Rita Ora says she got the 'best advice' to freeze her eggs in her 20s
Anna Kaufman
Rita Ora is grateful to her younger self for freezing her eggs.
The British pop star, 35, opened up in a new interview with Women's Health U.K. about the decision to undergo the process twice − at ages 24 and 27 − at the urging of her doctor. Her physician advised the choice, Ora said, given her mother's experience of early menopause following breast cancer treatment.
"A doctor told me it was a really good time to preserve the best quality [eggs]," Ora told Women's Health. "It was actually the best advice, because now I'm in my mid-30s and I have a lot of friends really trying to figure it out."

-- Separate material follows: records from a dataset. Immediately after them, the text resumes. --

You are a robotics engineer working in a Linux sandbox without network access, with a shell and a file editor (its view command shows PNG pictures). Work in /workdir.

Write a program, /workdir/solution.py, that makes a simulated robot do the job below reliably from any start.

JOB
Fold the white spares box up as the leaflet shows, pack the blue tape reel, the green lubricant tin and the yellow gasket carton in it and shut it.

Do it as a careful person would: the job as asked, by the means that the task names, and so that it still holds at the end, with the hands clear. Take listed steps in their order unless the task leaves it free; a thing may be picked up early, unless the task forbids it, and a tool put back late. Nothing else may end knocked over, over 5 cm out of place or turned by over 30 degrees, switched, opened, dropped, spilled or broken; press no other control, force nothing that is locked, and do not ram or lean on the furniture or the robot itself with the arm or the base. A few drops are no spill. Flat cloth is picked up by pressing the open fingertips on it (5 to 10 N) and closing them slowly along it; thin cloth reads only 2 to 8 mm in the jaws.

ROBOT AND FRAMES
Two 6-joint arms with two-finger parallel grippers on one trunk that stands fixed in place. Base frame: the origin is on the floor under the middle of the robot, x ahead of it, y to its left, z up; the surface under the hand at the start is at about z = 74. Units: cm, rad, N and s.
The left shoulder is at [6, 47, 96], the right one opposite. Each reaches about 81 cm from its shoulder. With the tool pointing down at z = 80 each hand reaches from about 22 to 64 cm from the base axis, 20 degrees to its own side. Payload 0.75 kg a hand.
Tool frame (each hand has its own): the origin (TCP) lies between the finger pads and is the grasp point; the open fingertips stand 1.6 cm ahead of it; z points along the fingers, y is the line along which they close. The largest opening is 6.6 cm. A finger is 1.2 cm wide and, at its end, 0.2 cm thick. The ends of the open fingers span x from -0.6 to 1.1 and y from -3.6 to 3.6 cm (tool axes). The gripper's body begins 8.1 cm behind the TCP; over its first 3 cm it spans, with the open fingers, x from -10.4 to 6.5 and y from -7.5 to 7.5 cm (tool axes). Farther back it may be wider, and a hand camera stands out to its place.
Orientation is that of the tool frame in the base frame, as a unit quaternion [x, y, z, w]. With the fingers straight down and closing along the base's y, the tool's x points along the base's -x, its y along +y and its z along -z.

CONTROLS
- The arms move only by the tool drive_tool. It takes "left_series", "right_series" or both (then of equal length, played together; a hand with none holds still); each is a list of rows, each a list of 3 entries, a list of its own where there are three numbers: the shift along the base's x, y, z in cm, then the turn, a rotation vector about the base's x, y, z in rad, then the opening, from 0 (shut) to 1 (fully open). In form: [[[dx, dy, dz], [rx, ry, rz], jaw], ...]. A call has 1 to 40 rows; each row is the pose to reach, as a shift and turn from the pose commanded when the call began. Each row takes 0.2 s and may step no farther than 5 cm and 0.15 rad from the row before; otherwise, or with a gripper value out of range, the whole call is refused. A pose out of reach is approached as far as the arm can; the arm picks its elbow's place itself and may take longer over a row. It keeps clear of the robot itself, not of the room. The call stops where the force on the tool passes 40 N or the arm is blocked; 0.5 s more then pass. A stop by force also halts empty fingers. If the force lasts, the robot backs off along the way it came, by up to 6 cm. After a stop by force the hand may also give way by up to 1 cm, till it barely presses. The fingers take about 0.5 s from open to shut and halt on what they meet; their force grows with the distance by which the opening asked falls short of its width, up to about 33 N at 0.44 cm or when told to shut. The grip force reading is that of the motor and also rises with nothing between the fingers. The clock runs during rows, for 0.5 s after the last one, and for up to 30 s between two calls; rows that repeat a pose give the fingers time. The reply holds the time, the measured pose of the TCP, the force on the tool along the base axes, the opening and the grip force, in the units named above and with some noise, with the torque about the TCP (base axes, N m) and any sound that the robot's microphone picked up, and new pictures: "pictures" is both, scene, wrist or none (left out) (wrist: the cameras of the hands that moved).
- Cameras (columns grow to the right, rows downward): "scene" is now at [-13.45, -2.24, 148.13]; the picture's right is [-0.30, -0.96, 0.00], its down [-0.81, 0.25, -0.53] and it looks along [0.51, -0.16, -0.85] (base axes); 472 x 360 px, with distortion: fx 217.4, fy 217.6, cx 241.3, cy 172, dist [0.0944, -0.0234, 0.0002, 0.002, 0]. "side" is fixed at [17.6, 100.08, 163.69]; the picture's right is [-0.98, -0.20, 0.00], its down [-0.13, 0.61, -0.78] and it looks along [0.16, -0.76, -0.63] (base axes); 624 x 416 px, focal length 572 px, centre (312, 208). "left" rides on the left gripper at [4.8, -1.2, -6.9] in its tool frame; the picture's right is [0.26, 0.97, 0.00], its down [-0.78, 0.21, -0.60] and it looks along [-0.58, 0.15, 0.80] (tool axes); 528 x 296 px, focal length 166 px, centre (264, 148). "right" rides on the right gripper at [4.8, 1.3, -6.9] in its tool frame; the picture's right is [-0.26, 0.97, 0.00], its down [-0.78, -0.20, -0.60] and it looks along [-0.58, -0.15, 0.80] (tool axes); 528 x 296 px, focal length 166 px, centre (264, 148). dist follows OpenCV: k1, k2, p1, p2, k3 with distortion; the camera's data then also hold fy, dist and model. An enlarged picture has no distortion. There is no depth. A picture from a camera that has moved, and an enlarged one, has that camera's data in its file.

"I've been obsessed with longevity, and I think it started when my mom wasn't well, when she was diagnosed with breast cancer at a pretty young age, and that subconsciously made me aware of health," she continued. "My mother's treatment stimulated menopause at an early age for her. So I’m trying to get ahead of it and learn about it."
Egg freezing refers to the process by which a person with a uterus' eggs, or oocytes, are extracted, then frozen and stored, for the purpose of being used later, according to UCLA. More popular in recent years, the procedure allows people to preserve their reproductive window.

Ora, who is a stepmother to her husband Taika Waititi's two daughters, says she hopes to have a child with the film director. The two wed in 2022, and Waititi shares children Te Kāinga o te Hinekāhu, 13, and Matewa Kiritapu, 9, with ex-wife Chelsea Winstanley.
"It will just be more of an expansion when the time comes," she said.